Horseshoe Crabs Break Free from Biomedical Testing

On Jul. 29, 2025, The Scientist reported that for 40 years, researchers relied on horseshoe crab blood to catch endotoxins in drugs. Now, synthetic alternatives and updated regulations can end the practice. Every year in May when high tide coincides with the full moon, horseshoe crabs convene on the beaches of the mid-Atlantic coast to lay millions of eggs. At the same time, migratory shorebirds on their journey north make a pit stop to feed on these eggs. This seemingly precisely timed series of events has been happening for over ten thousand years, but for the last few decades, it has been interrupted by the pharmaceutical industry seeking horseshoe crab blood. The industry uses this blood to test the safety of the drug supply before they can distribute the therapies to people. Drug companies harvest more than one million horseshoe crabs each year for this purpose.

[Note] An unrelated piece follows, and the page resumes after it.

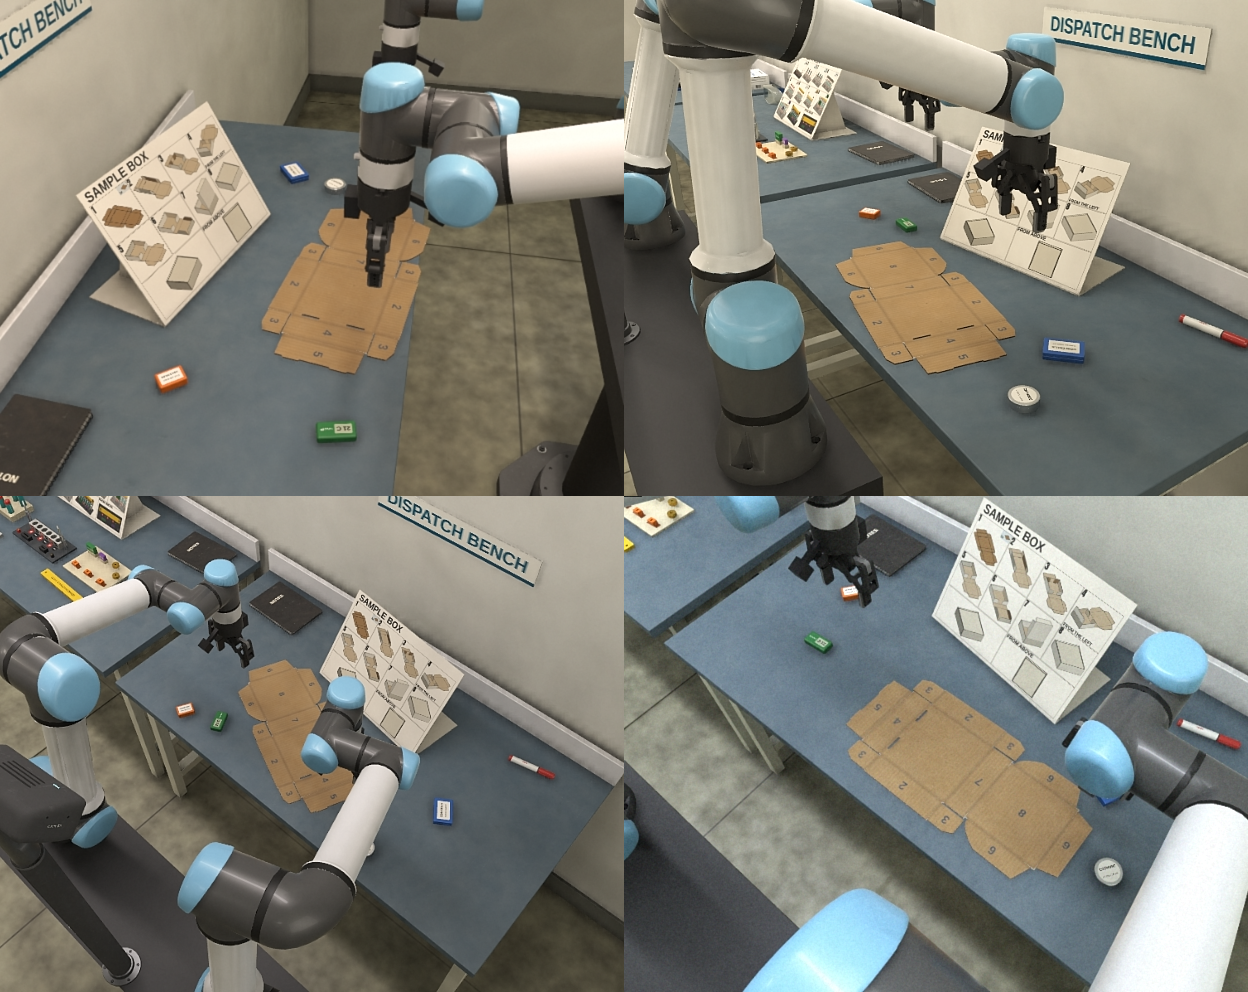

To protect this fragile ecosystem and to manage risk in the drug supply chain, scientists have created synthetic alternatives to horseshoe crab blood to test drug safety over the last four decades. Adoption of these methods has been slow, yet scientists and conservationists are hopeful that recent changes to testing guidelines will make the industry less reliant on these ancient creatures.

Drug manufacturers need to test every injectable drug or medical device—including vaccines, cell and gene therapies, and dialysis products—for endotoxins. Endotoxins are a natural component of the cell wall of Gram-negative bacteria that provide the bacteria with a structural and protective function. When drug companies use these bacteria to produce recombinant protein and nucleic acid drugs, the bacteria can release endotoxins as a normal part of their growth and death. The main endotoxin of concern for the drug industry are lipopolysaccharides (LPS), and most endotoxin testing is designed to detect LPS.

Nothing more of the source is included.